Produsen jeniper Kuningan, Deffan Dede Purnama, yang dihubungi Kompas, Minggu (23/10/2022), mengatakan, setelah efek pandemi Covid-19 mulai terkendali, penjualan jeniper sangat bergantung pada akhir pekan dan hari libur. Sebab, banyak wisata alam di daerah Kuningan yang mulai dikunjungi oleh wisatawan luar kota.
”Oleh-oleh yang jadi incaran wisatawan minuman jeniper, tape ketan ember, dan beberapa lainnya, biasanya permintaan toko meningkat hari Jumat karena akhir pekan banyak wisatawan yang beli,” kata Deffan.
ARSIP JENIPER
Ratusan botol berisi ekstrak jeruk nipis peras merek Jeniper dipersiapkan untuk dipasarkan di daerah Kabupaten Kuningan, Jawa Barat, Sabtu (22/10/2022). Setelah pandemi Covid-19, penjualan Jeniper belum pulih sepenuhnya meskipun sejumlah tempat wisata sudah mulai dikunjungi wisatawan.
Deffan berharap, Dinas Koperasi Kabupaten Kuningan lebih aktif lagi dalam berkolaborasi dengan UMKM.
Minuman jeniper sudah menjadi oleh-oleh khas Kuningan sejak tahun 1997. Minuman ini menjadi market leader di Indonesia, bahkan saat penyusunan standar nasional Indonesia (SNI), produk Jeniper miliknya sempat dimintai masukannya.
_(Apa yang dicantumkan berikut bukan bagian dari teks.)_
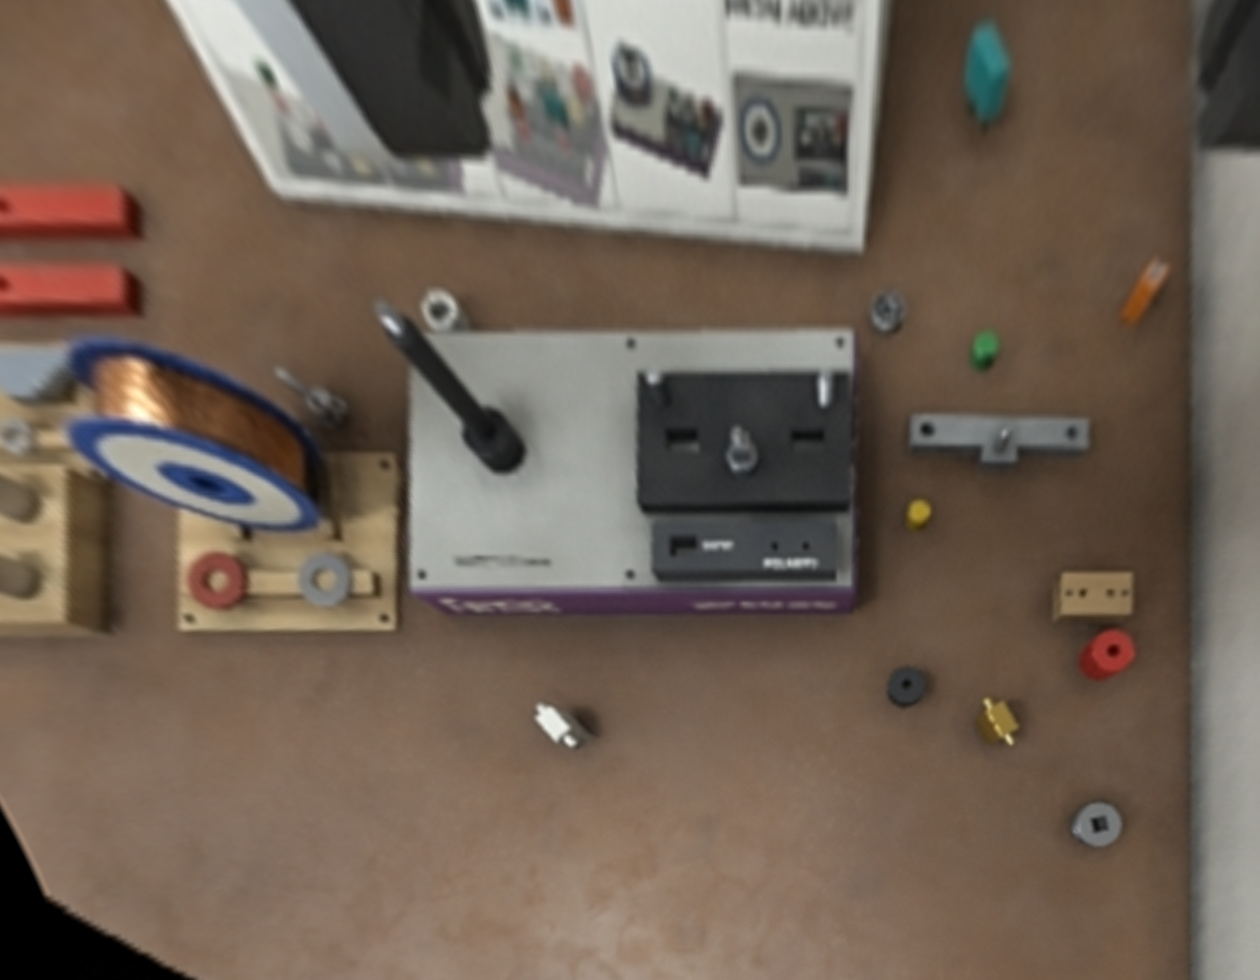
Minuman ini memiliki daya tahan karena memakai air perasan jeruk nipis asli. Hal ini yang menjadi kekuatan hingga mampu bersaing dengan produk minuman ekstrak.
”Prinsip sederhananya, orang yang ingin minum air perasan asli jeruk nipis peras, kita sajikan dalam kemasan botol yang tentu lebih praktis,” kata Deffan.
Sebelum pandemi, omzet UKM minuman jeniper berkisar Rp 60 juta hingga Rp 90 juta. Namun, efek pandemi masih dirasakan, saat ini omzet produsen jeniper berkisar Rp 30 juta hingga Rp 40 juta per bulan. Diharapkan, jika sektor pariwisata berkembang dan kunjungan wisatawan meningkat, bisa mendongkrak penjualan minuman jeniper dan produk UKM lainnya.